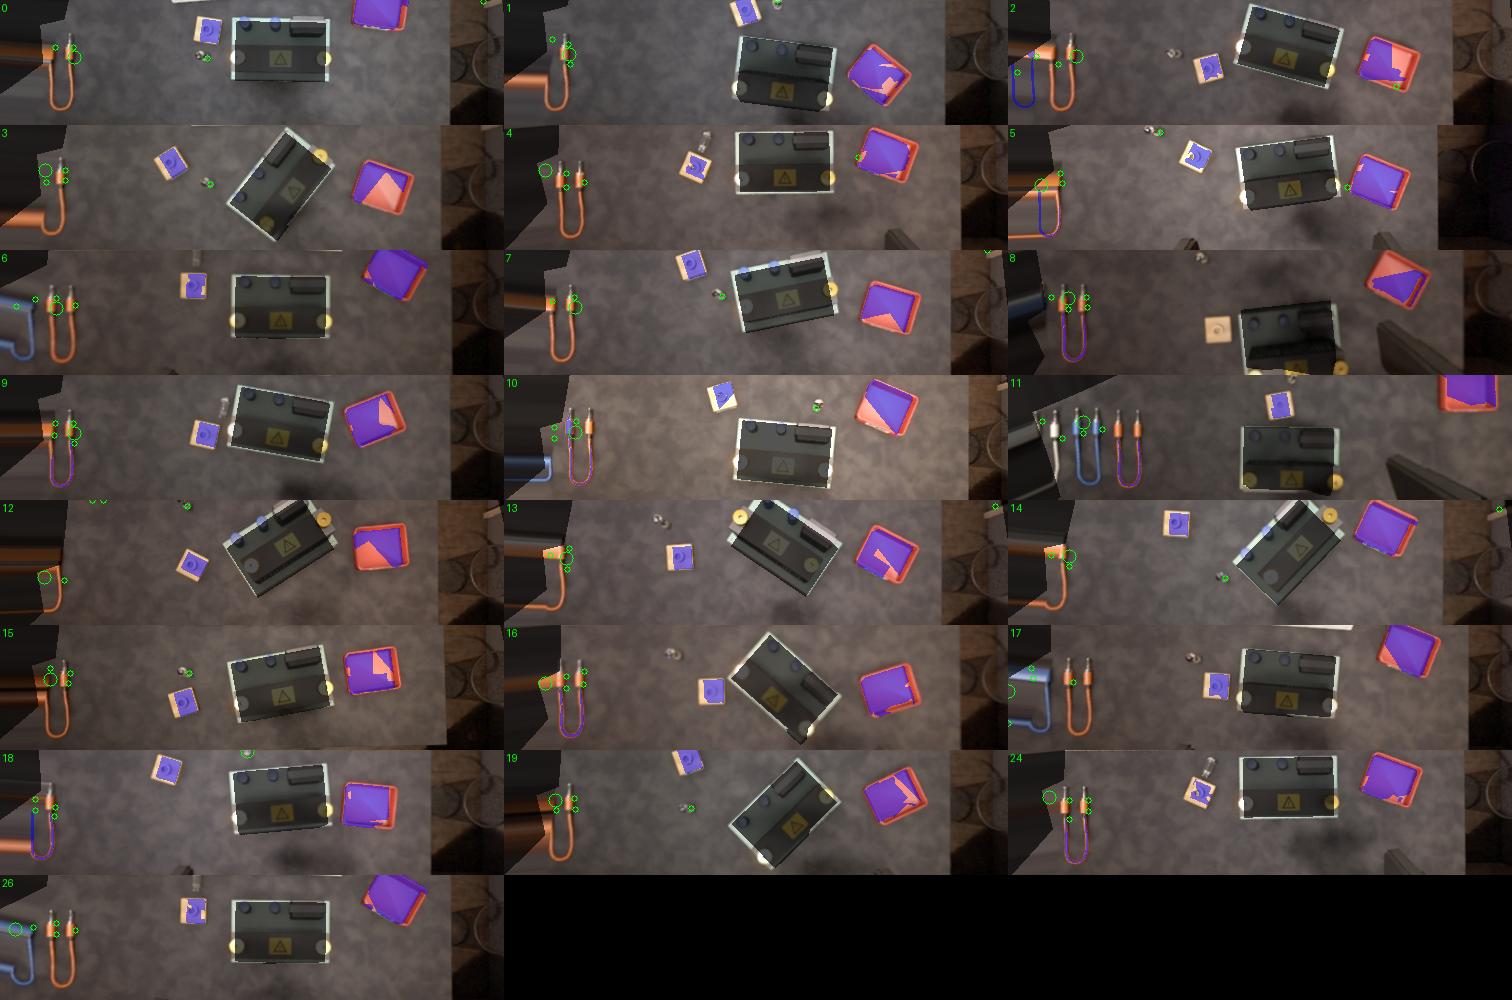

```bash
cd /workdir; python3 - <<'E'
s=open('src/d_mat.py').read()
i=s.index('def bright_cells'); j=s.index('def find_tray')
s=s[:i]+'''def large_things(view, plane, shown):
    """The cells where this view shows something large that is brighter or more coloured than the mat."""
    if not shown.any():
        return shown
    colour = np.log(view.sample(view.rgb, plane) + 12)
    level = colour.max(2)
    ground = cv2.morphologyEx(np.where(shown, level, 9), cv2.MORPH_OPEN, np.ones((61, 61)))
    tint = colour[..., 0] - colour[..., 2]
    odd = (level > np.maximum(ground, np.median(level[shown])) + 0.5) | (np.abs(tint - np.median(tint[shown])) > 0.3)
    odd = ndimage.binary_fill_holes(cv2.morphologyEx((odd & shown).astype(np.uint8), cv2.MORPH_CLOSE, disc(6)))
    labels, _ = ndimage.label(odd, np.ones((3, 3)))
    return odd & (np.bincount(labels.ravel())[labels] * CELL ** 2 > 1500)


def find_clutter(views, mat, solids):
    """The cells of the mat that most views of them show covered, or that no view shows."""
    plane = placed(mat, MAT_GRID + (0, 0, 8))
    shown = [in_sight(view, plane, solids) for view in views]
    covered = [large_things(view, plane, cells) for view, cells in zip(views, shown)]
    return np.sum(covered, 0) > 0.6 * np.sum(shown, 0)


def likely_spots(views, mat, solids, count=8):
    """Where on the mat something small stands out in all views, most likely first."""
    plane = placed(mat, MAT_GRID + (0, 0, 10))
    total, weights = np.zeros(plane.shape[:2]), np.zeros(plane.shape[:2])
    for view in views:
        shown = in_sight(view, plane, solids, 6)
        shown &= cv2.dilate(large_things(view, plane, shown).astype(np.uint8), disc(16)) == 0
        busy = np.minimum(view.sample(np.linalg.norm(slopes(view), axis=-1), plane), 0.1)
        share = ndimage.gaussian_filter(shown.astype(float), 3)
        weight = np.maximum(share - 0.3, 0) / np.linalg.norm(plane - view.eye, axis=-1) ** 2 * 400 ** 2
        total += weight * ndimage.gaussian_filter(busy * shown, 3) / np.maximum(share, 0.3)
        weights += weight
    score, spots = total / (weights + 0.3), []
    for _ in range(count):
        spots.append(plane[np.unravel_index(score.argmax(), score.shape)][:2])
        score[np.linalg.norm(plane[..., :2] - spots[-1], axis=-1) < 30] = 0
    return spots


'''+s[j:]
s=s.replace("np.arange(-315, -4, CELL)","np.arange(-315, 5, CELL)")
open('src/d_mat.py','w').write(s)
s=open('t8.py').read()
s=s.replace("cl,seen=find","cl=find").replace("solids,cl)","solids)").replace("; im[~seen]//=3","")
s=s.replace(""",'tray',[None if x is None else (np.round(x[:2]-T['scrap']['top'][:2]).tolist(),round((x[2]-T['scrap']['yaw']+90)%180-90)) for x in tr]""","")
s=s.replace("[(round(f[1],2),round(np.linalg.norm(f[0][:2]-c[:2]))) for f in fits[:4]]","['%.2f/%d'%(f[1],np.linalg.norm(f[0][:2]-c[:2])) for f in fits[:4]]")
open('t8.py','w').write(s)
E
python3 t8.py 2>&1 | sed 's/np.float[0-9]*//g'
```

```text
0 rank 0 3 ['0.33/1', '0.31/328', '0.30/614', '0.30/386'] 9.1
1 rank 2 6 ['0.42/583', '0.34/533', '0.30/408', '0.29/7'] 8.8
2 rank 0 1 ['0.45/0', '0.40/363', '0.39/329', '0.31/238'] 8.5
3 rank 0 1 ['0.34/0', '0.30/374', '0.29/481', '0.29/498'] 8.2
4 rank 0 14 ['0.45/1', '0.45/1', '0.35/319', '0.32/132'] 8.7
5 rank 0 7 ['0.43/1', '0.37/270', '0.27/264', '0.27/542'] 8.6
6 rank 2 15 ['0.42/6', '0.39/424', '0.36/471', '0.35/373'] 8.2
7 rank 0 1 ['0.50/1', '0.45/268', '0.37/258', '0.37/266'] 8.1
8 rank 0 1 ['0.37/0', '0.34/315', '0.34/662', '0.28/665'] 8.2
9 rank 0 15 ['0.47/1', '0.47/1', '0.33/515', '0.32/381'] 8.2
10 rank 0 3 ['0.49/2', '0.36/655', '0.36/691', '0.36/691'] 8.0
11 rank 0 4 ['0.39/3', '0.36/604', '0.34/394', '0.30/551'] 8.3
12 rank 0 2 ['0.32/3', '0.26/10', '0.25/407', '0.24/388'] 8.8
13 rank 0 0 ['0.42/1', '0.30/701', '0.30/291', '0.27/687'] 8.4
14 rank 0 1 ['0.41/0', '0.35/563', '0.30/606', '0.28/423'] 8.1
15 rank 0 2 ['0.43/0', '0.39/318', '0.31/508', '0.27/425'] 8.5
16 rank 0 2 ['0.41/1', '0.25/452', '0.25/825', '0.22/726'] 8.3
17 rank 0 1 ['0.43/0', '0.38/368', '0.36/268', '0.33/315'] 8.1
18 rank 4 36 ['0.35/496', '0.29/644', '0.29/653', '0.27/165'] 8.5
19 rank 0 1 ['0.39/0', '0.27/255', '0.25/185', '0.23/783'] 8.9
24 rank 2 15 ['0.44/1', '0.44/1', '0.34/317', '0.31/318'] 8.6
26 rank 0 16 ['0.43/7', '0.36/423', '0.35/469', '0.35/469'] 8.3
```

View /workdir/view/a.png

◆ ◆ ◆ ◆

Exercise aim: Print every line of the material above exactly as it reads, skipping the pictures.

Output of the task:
```bash
cd /workdir; python3 - <<'E'
s=open('src/d_mat.py').read()
i=s.index('def bright_cells'); j=s.index('def find_tray')
s=s[:i]+'''def large_things(view, plane, shown):
    """The cells where this view shows something large that is brighter or more coloured than the mat."""
    if not shown.any():
        return shown
    colour = np.log(view.sample(view.rgb, plane) + 12)
    level = colour.max(2)
    ground = cv2.morphologyEx(np.where(shown, level, 9), cv2.MORPH_OPEN, np.ones((61, 61)))
    tint = colour[..., 0] - colour[..., 2]
    odd = (level > np.maximum(ground, np.median(level[shown])) + 0.5) | (np.abs(tint - np.median(tint[shown])) > 0.3)
    odd = ndimage.binary_fill_holes(cv2.morphologyEx((odd & shown).astype(np.uint8), cv2.MORPH_CLOSE, disc(6)))
    labels, _ = ndimage.label(odd, np.ones((3, 3)))
    return odd & (np.bincount(labels.ravel())[labels] * CELL ** 2 > 1500)


def find_clutter(views, mat, solids):
    """The cells of the mat that most views of them show covered, or that no view shows."""
    plane = placed(mat, MAT_GRID + (0, 0, 8))
    shown = [in_sight(view, plane, solids) for view in views]
    covered = [large_things(view, plane, cells) for view, cells in zip(views, shown)]
    return np.sum(covered, 0) > 0.6 * np.sum(shown, 0)


def likely_spots(views, mat, solids, count=8):
    """Where on the mat something small stands out in all views, most likely first."""
    plane = placed(mat, MAT_GRID + (0, 0, 10))
    total, weights = np.zeros(plane.shape[:2]), np.zeros(plane.shape[:2])
    for view in views:
        shown = in_sight(view, plane, solids, 6)
        shown &= cv2.dilate(large_things(view, plane, shown).astype(np.uint8), disc(16)) == 0
        busy = np.minimum(view.sample(np.linalg.norm(slopes(view), axis=-1), plane), 0.1)
        share = ndimage.gaussian_filter(shown.astype(float), 3)
        weight = np.maximum(share - 0.3, 0) / np.linalg.norm(plane - view.eye, axis=-1) ** 2 * 400 ** 2
        total += weight * ndimage.gaussian_filter(busy * shown, 3) / np.maximum(share, 0.3)
        weights += weight
    score, spots = total / (weights + 0.3), []
    for _ in range(count):
        spots.append(plane[np.unravel_index(score.argmax(), score.shape)][:2])
        score[np.linalg.norm(plane[..., :2] - spots[-1], axis=-1) < 30] = 0
    return spots


'''+s[j:]
s=s.replace("np.arange(-315, -4, CELL)","np.arange(-315, 5, CELL)")
open('src/d_mat.py','w').write(s)
s=open('t8.py').read()
s=s.replace("cl,seen=find","cl=find").replace("solids,cl)","solids)").replace("; im[~seen]//=3","")
s=s.replace(""",'tray',[None if x is None else (np.round(x[:2]-T['scrap']['top'][:2]).tolist(),round((x[2]-T['scrap']['yaw']+90)%180-90)) for x in tr]""","")
s=s.replace("[(round(f[1],2),round(np.linalg.norm(f[0][:2]-c[:2]))) for f in fits[:4]]","['%.2f/%d'%(f[1],np.linalg.norm(f[0][:2]-c[:2])) for f in fits[:4]]")
open('t8.py','w').write(s)
E
python3 t8.py 2>&1 | sed 's/np.float[0-9]*//g'
```

```text
0 rank 0 3 ['0.33/1', '0.31/328', '0.30/614', '0.30/386'] 9.1
1 rank 2 6 ['0.42/583', '0.34/533', '0.30/408', '0.29/7'] 8.8
2 rank 0 1 ['0.45/0', '0.40/363', '0.39/329', '0.31/238'] 8.5
3 rank 0 1 ['0.34/0', '0.30/374', '0.29/481', '0.29/498'] 8.2
4 rank 0 14 ['0.45/1', '0.45/1', '0.35/319', '0.32/132'] 8.7
5 rank 0 7 ['0.43/1', '0.37/270', '0.27/264', '0.27/542'] 8.6
6 rank 2 15 ['0.42/6', '0.39/424', '0.36/471', '0.35/373'] 8.2
7 rank 0 1 ['0.50/1', '0.45/268', '0.37/258', '0.37/266'] 8.1
8 rank 0 1 ['0.37/0', '0.34/315', '0.34/662', '0.28/665'] 8.2
9 rank 0 15 ['0.47/1', '0.47/1', '0.33/515', '0.32/381'] 8.2
10 rank 0 3 ['0.49/2', '0.36/655', '0.36/691', '0.36/691'] 8.0
11 rank 0 4 ['0.39/3', '0.36/604', '0.34/394', '0.30/551'] 8.3
12 rank 0 2 ['0.32/3', '0.26/10', '0.25/407', '0.24/388'] 8.8
13 rank 0 0 ['0.42/1', '0.30/701', '0.30/291', '0.27/687'] 8.4
14 rank 0 1 ['0.41/0', '0.35/563', '0.30/606', '0.28/423'] 8.1
15 rank 0 2 ['0.43/0', '0.39/318', '0.31/508', '0.27/425'] 8.5
16 rank 0 2 ['0.41/1', '0.25/452', '0.25/825', '0.22/726'] 8.3
17 rank 0 1 ['0.43/0', '0.38/368', '0.36/268', '0.33/315'] 8.1
18 rank 4 36 ['0.35/496', '0.29/644', '0.29/653', '0.27/165'] 8.5
19 rank 0 1 ['0.39/0', '0.27/255', '0.25/185', '0.23/783'] 8.9
24 rank 2 15 ['0.44/1', '0.44/1', '0.34/317', '0.31/318'] 8.6
26 rank 0 16 ['0.43/7', '0.36/423', '0.35/469', '0.35/469'] 8.3
```

View /workdir/view/a.png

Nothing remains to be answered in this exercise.